Грант пожал плечами:
– Позже. Я пришел предупредить тебя.
– Как предупредил Алексея?
– Я не убивал твоего брата, – холодно и с расстановкой ответил Грант.
– Нет?
Увлекаемая гневом, она двинулась к нему, и Грант отшатнулся, прижав к себе руки. Ее нельзя было недооценивать. Большинство мужчин из тех, кто недооценивал ее, потом пожалели об этом.
– Через три дня после той засады он ушел, чтобы встретиться с тобой возле ущелья Импрос. Ни один из вас не вернулся, но только один остался в живых.
– Клянусь тебе, я не имею отношения к его смерти. – Это было не совсем верно. Он почти вспомнил ядовитый вкус желчи, стоявшей в горле, пока он ждал возле ущелья, сжимая в руке револьвер, а пот, соленый, словно слезы, жег ему глаза. – Когда я ушел, он был жив. Господи, да он для меня был почти что брат!

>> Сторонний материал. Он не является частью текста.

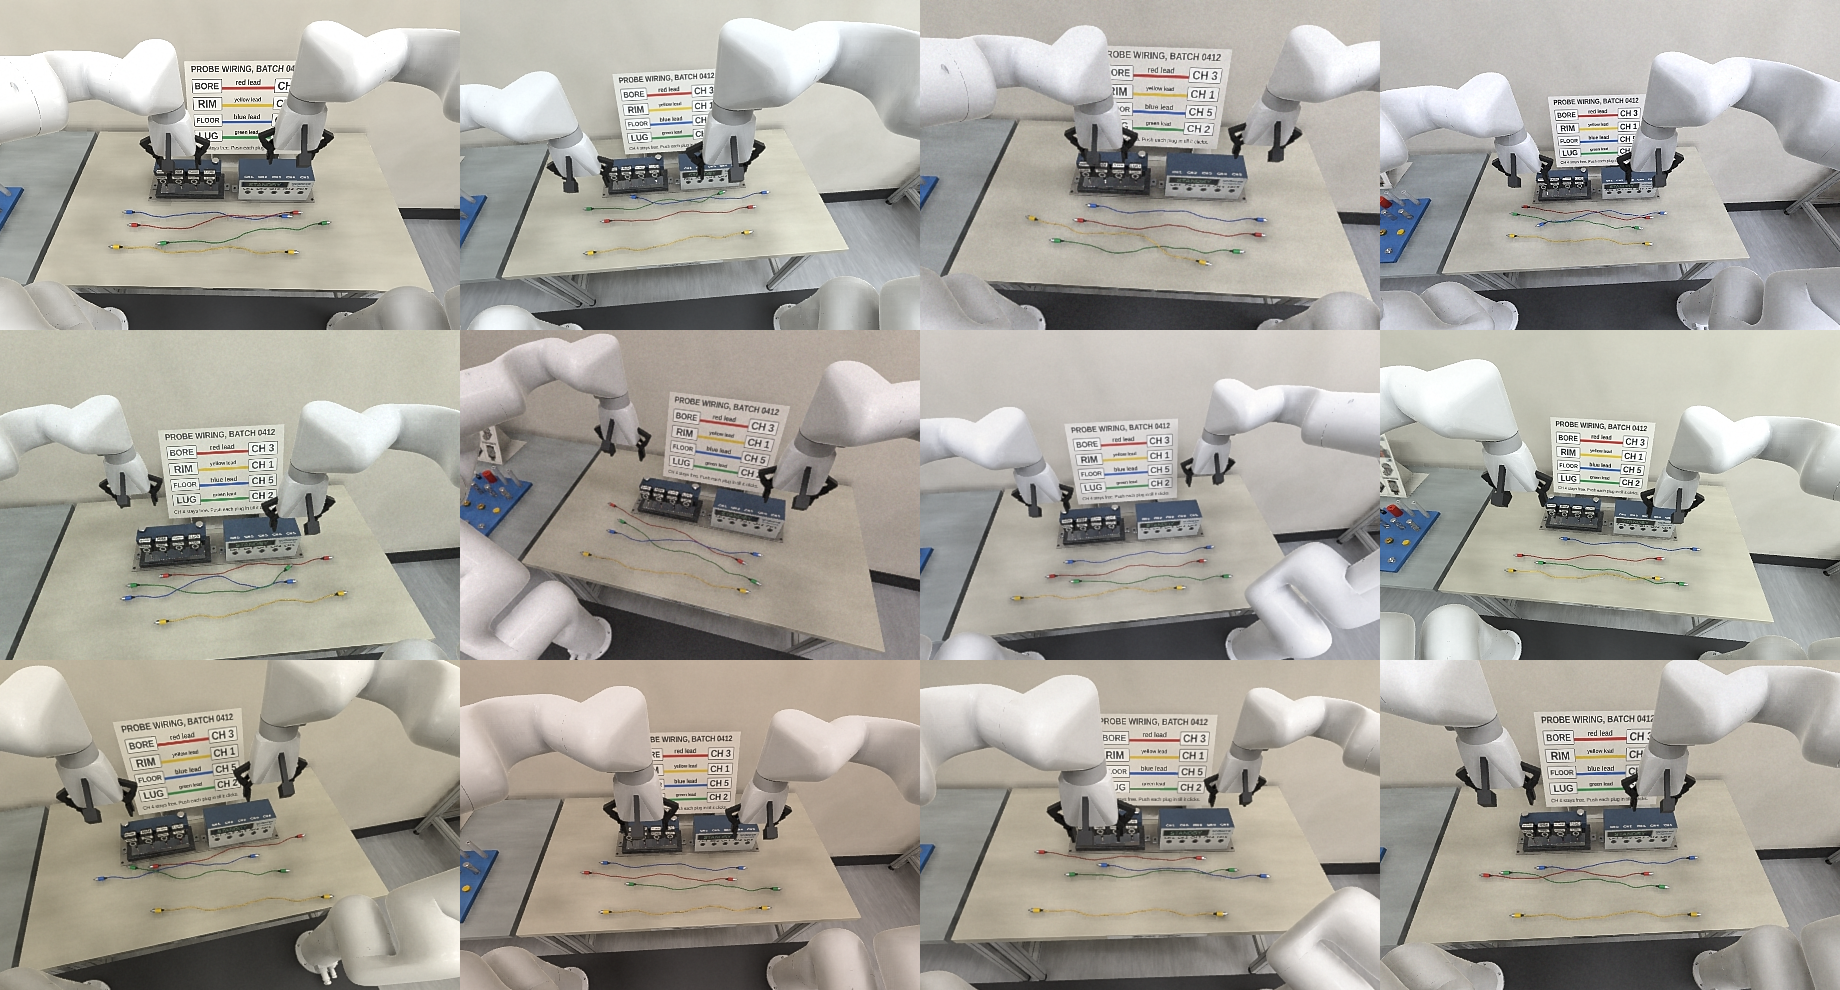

Он мог бы рассказать ей гораздо больше, но это только испортило бы все еще сильнее. А времени у него было мало. Грант огляделся и снова посмотрел на Марину.
– Я пришел предупредить тебя, – повторил он. – Помнишь тетрадь?
Она растерянно взглянула на него:
– Что?
– Тетрадь. Записи археолога. Я дал тебе, чтобы ты спрятала. Помнишь?
Внезапный порыв ветра сорвал ее косынку и унес прочь. Косынка пролетела через двор и запуталась в ветвях дерева у ограды. Длинные волосы Марины рассыпались у нее за спиной – жесткие, непослушные.
– Не помню.
– Нет, помнишь. Через два дня после вторжения немцев. Я принес ее сюда, как просил меня археолог. Ты очень расстроилась, что его убили.
– Пембертон был хороший человек, – тихо сказала Марина. – Хороший англичанин.
Она пристально посмотрела на Гранта. В уголке ее глаза блеснула слеза. Слеза не потекла дальше, но и стирать ее Марина тоже не стала. Грант стоял и ждал.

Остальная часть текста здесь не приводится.